Attempt. (1) (Notation: $[a]_n:=a+n\mathbb{Z}$ for $a\in \mathbb{Z}$ and $n \in \mathbb{Z}$). Let
$$\phi_1:\mathbb{Z}_{15}\to \mathbb{Z}_{5}\times \mathbb{Z}_{3}:~[a]_{15}\mapsto ([a]_{5},[a]_3),$$
$$\phi_2:\mathbb{Z}_{5}\times \mathbb{Z}_{3}\to \mathbb{Z}_{5}\times \mathbb{Z}_9:~([a]_{5},[b]_3)\mapsto ([a]_{5},[0]_9),$$
$$\phi_3:\mathbb{Z}_{5}\times \mathbb{Z}_{9}\to \mathbb{Z}_{45}:~([a]_{5},[b]_9)\mapsto [-a+2b]_{45},$$
where $\phi_1,\,\phi_3$ are isomorphisms and $\phi_2$ is homomorphism (see the answer of Construct a non trivial homomorphism $\mathbb Z_{14} \to\mathbb Z_{21}$, noting that $-1\cdot 9+2\cdot 5=1$). Then $$\phi_3\circ \phi_2 \circ \phi_1:\mathbb{Z}_{15}\to \mathbb{Z}_{45}:[a]_{15}\mapsto [-a]_{45}$$
defines a non-trivial homomorphism, as wanted. 
Regarding the second example, since $\mathbb{Z}_9 \ncong \mathbb{Z}_3\times \mathbb{Z}_3,$ we can not proceed as above (using the   factor $\mathbb{Z}_3$). I found the same difficulty also in $\mathbb{Z}_{40}$, where $\mathbb{Z}_{40}\ncong \mathbb{Z}_4\times \mathbb{Z}_{10}$.
Thanks in advance for the help.
 A: You want group morphisms right, not ring morphisms? 
If so, I would approach the problem differently, let say that you want to establish a non trivial group morphism $\Bbb Z_a \to \Bbb Z_b$ where $a,b \in \Bbb N^*$. 
Let $k \in \Bbb Z$ such that $lcm(a,b)=ka$, and define $\phi: \Bbb Z \to \Bbb Z_b$, $n \mapsto [kn]_b$. 
Since $ker(\phi)=(b/k) \Bbb Z$, and $(b/k) | a$ then $a \Bbb Z \subset ker( \phi)$, and thus the application $\phi$ factors into a $\Bbb Z_a \to \Bbb Z_b$ map. 
It is non trivial as long as $k \neq b$ (you will have $[k]_b \neq 0$), so you just have to check that $a$ and $b$ are not coprime i.e. $gcd(a,b) \neq 1$.

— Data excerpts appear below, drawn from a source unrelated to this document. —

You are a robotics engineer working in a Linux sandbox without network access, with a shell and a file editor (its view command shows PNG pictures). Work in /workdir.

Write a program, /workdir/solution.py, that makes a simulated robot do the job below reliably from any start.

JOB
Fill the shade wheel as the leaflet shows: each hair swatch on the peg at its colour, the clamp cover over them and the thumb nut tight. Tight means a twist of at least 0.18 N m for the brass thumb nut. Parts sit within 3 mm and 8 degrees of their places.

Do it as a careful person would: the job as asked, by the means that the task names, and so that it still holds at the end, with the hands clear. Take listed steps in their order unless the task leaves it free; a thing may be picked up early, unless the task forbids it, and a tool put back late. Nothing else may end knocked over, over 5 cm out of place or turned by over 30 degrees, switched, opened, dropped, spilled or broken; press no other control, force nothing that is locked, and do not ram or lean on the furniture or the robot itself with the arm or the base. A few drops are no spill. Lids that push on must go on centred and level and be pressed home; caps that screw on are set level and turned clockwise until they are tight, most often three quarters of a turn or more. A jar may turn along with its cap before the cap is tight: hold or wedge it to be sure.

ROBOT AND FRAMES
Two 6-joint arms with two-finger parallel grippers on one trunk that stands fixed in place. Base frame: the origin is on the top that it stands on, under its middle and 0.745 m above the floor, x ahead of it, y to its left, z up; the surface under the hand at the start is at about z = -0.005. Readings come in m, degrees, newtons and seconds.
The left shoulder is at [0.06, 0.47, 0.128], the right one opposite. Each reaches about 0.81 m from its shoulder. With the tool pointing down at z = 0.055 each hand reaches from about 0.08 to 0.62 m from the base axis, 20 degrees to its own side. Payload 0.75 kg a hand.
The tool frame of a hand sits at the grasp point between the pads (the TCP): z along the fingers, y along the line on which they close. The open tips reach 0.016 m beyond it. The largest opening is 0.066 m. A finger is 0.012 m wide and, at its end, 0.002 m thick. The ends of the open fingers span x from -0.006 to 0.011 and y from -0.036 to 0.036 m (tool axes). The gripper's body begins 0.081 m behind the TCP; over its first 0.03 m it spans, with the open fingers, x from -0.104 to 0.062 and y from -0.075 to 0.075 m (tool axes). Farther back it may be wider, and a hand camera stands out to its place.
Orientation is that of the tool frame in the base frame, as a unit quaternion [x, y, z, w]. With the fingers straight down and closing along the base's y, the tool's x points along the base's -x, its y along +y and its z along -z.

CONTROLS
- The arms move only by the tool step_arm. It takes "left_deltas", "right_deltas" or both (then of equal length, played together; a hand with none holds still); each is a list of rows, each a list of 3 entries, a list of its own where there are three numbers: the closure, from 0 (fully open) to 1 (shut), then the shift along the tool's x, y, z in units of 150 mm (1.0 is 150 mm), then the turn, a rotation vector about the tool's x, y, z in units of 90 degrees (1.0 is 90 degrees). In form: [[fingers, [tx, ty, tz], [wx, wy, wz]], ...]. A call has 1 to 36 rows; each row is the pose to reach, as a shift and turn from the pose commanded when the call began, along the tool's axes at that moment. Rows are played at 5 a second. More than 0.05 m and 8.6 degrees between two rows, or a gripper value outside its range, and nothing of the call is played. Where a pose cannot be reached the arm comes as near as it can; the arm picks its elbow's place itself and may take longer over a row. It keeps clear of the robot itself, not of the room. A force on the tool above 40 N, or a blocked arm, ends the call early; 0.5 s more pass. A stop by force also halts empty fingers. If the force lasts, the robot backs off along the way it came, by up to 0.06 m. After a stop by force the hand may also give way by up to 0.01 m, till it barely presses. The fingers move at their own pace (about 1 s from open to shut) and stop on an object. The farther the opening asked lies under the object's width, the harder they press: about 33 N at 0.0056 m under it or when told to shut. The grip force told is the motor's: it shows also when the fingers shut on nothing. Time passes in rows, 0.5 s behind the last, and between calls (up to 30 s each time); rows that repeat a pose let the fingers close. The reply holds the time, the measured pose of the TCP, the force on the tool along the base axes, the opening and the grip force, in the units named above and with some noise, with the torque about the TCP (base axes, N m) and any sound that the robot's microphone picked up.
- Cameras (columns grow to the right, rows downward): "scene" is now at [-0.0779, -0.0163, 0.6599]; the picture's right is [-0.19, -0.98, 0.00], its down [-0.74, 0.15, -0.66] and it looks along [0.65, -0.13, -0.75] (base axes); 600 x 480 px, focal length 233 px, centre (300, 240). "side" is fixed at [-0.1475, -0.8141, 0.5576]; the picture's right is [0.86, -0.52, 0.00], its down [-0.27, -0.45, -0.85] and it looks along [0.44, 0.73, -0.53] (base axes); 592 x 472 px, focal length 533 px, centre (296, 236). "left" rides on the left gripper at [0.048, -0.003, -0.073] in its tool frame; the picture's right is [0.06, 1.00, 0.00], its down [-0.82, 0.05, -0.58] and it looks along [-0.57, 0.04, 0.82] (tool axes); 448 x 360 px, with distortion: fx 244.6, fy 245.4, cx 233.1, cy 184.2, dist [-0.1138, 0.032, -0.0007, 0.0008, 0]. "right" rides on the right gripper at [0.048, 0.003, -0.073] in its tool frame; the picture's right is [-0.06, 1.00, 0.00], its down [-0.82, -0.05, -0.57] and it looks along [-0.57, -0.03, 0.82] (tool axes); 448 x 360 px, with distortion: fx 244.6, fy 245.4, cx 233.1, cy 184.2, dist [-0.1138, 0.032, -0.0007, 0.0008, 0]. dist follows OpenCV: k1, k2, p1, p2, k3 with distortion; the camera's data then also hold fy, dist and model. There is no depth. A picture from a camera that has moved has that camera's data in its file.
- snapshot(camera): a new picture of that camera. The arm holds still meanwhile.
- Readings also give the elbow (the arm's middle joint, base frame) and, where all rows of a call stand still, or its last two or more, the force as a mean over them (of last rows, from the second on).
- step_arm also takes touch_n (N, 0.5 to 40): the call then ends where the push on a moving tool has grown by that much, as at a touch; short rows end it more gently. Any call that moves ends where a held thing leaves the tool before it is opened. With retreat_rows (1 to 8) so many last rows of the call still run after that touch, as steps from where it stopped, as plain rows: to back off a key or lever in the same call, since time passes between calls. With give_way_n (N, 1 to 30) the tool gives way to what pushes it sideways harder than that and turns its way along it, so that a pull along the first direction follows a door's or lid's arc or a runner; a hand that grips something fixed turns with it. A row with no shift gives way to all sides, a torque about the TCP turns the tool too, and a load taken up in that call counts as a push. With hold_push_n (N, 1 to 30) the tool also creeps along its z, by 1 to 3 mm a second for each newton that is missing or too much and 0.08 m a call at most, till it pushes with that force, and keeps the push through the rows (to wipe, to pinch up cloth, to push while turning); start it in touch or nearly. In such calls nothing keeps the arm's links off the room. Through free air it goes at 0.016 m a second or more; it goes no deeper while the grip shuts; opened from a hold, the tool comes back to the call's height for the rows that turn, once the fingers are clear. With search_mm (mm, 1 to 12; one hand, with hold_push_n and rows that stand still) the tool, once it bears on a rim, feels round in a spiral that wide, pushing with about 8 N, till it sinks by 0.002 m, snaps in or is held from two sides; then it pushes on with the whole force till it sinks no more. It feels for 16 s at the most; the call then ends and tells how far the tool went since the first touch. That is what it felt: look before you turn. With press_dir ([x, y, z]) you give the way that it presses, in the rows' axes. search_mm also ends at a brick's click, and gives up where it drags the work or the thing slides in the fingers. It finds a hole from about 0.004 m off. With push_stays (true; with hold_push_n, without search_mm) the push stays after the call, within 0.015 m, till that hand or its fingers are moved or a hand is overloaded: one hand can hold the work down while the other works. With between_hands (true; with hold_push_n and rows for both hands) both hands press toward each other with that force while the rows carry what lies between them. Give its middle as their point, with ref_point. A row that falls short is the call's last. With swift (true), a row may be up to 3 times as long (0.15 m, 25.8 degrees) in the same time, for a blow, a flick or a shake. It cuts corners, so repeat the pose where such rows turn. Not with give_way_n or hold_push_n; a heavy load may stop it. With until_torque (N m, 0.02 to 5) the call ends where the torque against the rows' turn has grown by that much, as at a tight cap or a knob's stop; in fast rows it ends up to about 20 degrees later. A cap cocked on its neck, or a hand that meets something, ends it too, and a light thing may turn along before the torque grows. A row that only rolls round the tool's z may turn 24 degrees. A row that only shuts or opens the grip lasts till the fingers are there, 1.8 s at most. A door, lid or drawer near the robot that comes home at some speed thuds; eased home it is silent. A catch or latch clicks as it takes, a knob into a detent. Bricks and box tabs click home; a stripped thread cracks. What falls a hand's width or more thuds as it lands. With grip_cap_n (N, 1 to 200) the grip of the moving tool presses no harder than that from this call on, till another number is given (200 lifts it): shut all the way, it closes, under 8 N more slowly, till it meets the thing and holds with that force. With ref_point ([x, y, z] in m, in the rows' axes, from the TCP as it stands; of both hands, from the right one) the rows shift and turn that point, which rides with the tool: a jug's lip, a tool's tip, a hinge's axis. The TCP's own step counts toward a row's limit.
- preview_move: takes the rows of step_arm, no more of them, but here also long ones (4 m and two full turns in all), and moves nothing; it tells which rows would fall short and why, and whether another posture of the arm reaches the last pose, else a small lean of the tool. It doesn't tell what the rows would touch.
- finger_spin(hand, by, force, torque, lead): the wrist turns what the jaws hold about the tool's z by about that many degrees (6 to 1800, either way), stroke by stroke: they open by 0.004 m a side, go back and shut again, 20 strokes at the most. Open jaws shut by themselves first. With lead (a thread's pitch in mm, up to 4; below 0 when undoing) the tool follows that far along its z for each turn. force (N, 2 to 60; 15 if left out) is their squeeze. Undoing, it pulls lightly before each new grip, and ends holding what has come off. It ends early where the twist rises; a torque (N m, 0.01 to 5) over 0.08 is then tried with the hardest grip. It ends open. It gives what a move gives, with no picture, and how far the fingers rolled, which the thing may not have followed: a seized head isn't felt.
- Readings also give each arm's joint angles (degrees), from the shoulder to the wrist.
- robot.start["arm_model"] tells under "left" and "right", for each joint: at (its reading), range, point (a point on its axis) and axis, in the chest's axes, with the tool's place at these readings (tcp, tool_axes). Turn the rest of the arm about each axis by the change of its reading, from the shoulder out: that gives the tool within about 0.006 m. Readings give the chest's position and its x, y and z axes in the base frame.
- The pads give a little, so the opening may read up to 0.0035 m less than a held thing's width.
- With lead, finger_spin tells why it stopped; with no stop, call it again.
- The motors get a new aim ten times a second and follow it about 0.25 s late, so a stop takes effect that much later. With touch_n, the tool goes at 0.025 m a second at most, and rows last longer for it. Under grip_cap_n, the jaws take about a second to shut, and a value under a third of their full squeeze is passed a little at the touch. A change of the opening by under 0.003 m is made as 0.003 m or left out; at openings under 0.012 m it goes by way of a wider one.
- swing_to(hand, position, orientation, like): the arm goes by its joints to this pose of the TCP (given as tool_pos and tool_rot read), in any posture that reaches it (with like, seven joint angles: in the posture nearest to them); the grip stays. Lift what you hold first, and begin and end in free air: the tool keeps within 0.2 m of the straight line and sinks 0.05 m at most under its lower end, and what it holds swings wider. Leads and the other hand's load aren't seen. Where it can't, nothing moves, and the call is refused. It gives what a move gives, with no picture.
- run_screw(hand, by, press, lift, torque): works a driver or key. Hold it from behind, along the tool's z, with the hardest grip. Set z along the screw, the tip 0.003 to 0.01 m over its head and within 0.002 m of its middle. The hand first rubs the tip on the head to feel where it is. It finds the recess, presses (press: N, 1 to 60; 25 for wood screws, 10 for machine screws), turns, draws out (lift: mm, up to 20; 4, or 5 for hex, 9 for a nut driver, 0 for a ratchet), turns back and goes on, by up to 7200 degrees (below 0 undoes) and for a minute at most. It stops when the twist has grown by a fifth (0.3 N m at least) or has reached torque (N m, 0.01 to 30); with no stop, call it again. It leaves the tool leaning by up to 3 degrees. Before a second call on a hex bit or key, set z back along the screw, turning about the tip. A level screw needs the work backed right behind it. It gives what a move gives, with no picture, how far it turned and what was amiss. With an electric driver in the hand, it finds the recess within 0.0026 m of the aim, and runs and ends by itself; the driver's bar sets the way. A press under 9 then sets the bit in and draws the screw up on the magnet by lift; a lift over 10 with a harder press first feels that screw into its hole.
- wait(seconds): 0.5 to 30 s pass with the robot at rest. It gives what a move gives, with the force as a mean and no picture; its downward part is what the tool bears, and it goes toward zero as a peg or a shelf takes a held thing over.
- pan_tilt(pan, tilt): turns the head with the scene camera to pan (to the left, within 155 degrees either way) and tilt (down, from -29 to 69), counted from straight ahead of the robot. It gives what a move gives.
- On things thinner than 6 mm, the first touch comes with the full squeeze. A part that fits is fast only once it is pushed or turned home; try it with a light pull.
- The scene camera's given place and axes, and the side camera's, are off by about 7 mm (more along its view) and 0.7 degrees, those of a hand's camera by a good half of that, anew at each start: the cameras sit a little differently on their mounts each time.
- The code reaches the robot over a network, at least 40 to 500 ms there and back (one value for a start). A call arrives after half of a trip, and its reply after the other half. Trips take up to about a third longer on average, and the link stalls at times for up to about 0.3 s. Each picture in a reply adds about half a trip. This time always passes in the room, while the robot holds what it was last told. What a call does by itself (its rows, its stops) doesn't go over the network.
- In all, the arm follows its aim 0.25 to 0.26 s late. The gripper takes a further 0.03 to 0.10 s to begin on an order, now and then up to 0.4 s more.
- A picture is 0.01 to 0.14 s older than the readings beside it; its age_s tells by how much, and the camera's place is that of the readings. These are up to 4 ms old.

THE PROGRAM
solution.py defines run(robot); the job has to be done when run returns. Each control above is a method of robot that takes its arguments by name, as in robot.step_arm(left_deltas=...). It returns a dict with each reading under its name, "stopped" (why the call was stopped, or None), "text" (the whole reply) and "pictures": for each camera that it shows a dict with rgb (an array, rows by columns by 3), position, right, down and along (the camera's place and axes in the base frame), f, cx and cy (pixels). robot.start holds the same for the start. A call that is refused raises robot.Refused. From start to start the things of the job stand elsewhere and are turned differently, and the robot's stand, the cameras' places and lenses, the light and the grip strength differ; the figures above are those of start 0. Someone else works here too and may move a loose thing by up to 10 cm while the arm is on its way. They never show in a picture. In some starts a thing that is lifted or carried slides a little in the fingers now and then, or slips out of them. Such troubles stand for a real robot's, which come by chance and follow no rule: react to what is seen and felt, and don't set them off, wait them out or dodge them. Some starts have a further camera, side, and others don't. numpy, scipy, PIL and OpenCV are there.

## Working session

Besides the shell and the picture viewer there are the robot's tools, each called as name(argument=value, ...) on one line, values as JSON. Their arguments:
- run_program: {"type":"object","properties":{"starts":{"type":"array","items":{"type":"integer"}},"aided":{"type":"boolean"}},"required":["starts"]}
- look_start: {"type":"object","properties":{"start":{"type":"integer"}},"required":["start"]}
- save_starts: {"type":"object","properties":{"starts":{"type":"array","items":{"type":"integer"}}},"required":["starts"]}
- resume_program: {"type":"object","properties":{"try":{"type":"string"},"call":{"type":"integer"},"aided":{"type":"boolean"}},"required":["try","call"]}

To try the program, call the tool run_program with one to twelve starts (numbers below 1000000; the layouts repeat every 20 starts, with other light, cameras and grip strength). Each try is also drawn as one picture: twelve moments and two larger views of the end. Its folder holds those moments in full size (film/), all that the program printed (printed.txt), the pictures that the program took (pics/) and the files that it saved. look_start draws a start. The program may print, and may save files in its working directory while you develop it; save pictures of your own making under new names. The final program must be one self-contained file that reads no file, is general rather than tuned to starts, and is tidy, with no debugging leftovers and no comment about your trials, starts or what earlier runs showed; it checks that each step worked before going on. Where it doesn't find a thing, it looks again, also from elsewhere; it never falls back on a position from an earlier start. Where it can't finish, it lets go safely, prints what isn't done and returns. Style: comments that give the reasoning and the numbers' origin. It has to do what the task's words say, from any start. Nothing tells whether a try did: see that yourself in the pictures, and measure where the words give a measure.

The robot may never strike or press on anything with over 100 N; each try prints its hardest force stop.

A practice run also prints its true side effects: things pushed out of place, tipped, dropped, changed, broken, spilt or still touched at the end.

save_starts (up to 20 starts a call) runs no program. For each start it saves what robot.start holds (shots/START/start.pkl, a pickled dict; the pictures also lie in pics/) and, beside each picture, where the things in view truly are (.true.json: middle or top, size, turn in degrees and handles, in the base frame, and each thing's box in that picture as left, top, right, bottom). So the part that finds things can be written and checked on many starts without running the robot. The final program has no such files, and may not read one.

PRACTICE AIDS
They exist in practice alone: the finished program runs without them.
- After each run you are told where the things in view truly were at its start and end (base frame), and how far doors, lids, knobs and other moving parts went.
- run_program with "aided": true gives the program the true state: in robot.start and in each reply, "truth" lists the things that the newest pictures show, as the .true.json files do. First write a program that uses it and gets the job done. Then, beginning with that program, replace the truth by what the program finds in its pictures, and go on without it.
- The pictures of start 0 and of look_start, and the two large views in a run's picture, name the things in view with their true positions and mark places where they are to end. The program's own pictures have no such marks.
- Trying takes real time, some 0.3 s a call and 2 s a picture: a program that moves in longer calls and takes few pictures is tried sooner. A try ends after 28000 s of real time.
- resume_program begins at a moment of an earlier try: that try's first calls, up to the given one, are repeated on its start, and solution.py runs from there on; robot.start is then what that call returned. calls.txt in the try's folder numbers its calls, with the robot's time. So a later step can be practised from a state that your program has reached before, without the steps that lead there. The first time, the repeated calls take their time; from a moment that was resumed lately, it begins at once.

Remark: $k| b$ by definition of the $lcm$, hence $(b/k)$ is an integer.
So in your cases, $a$ and $b$ are not coprime, so the following morphisms are non-trivial:
$(1)$ take $\phi: \Bbb Z_{15} \to \Bbb Z_{45}$, $[n]_{15} \mapsto [3n]_{45}$.
$(2)$ take $\phi: \Bbb Z_{9} \to \Bbb Z_{12}$, $[n]_{9} \mapsto [4n]_{12}$.
$(3)$ take $\phi: \Bbb Z_{40} \to \Bbb Z_{28}$, $[n]_{40} \mapsto [7n]_{28}$.

Edit: What about if $gcd(a,b)=1$? In that case, there is no non-trivial morphisms from $\Bbb Z_a \to \Bbb Z_b$. 
Indeed, if $\phi: \Bbb Z_a \to \Bbb Z_b$ is a group morphism, then $ker(\phi)$ is a subgroup of $\Bbb Z_a$ and $im(\phi)$ is a subgroup of $\Bbb Z_b$.
Lagrange theorem states that $card(ker(\phi)) | a$ and $card(im(\phi)) |b$.  
Moreover by the first theorem of isomorphism, $a=card(\ker(\phi)) \times card(im(\phi))$, thus $card(im(\phi)) | gcd(a,b)=1$. Hence the morphism is trivial.